A clean settings screen that fits WordPress and stays out of your way.
On the roadmap
Planned for future releases:
A no-flicker feature-flag block and shortcode evaluated on the server.
Optional starter dashboards created in your PostHog project.
WordPress Consent API support.
External services
This plugin connects to PostHog, the analytics service you configure. It is required for the plugin to do anything, because the plugin’s purpose is to send your site’s analytics to your PostHog project.
What is sent and when:
When you save your settings in the admin, the plugin makes one request to the PostHog feature-flags endpoint (for example https://us.i.posthog.com/flags) with your project API key to confirm the key and host are valid. This request does not record any analytics event.
On your site’s front end, after you have connected and only when configured, the plugin loads PostHog (posthog-js) from the host you choose (PostHog US cloud, EU cloud, or your own host). PostHog then sends visitor analytics such as pageviews and, if enabled, clicks and form interactions and session recordings, to your PostHog project. The exact data depends on the toggles you choose.
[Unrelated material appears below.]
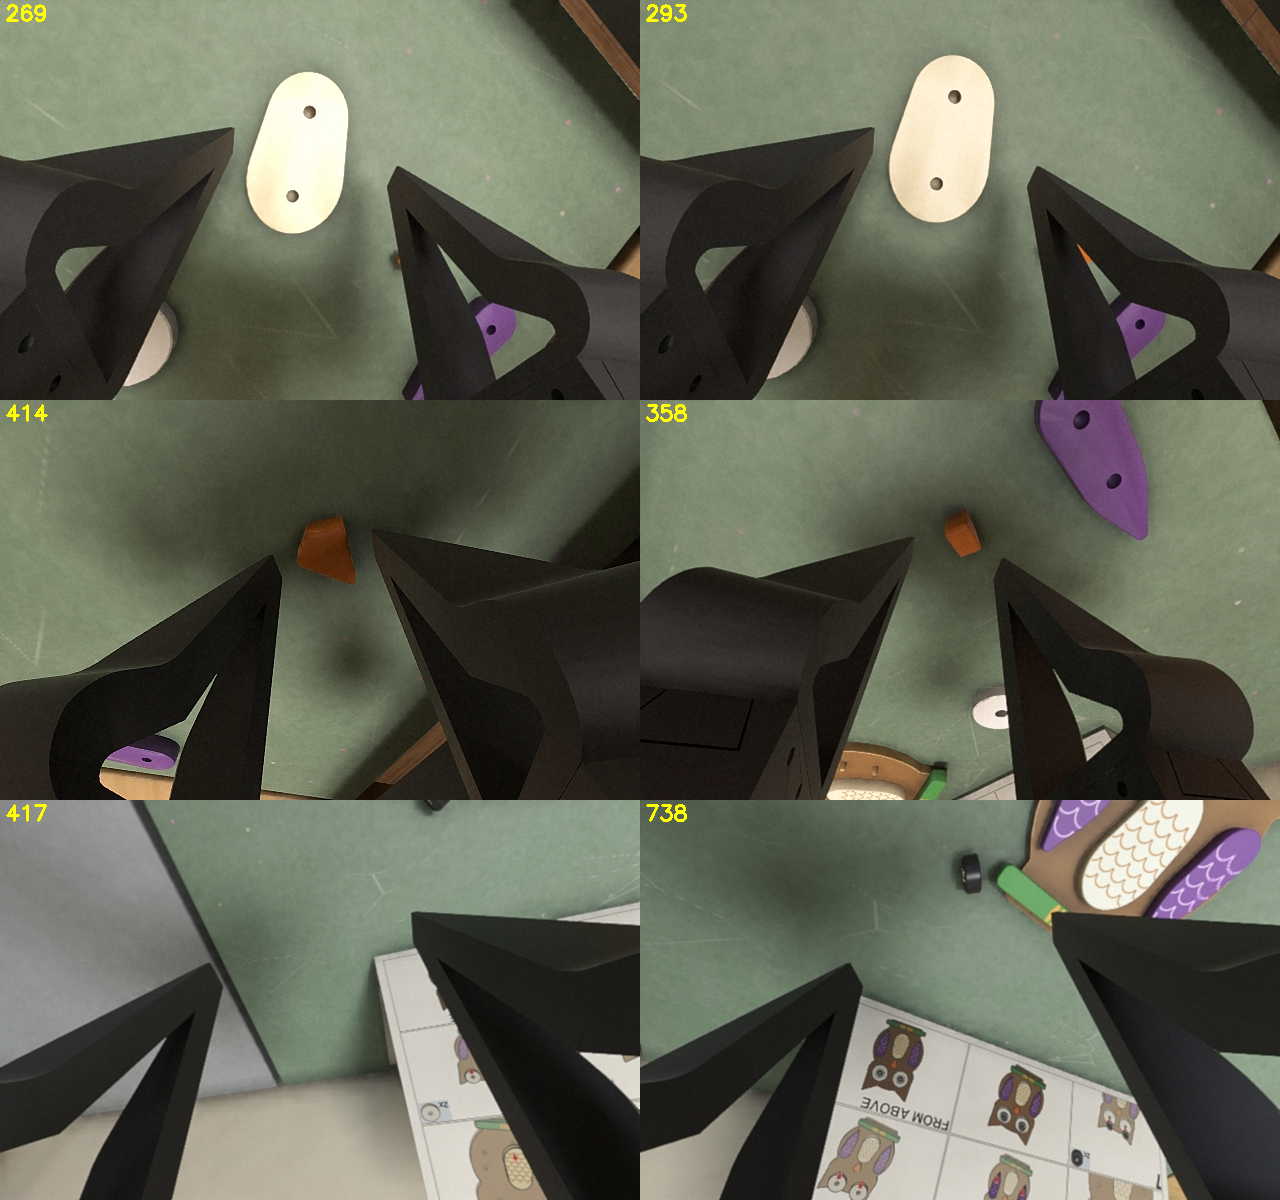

When server-side events are enabled, your WordPress server sends those events (for example user logged in, or a completed WooCommerce order with its value and currency) directly to your configured PostHog host. This happens from your server, not the visitor’s browser.
The host the data is sent to is the one you configure:
US cloud: https://us.i.posthog.com
EU cloud: https://eu.i.posthog.com
Self-hosted or reverse proxy: the URL you enter
PostHog terms of service: https://posthog.com/terms
PostHog privacy policy: https://posthog.com/privacy
Privacy
No analytics are sent until you enter a PostHog project API key and connect. You control what is captured with the tracking toggles, and you can turn on cookieless mode so no PostHog cookie is set.
You are responsible for telling your visitors what you collect and for obtaining any consent your jurisdiction requires. Support for the WordPress Consent API is planned for a future release.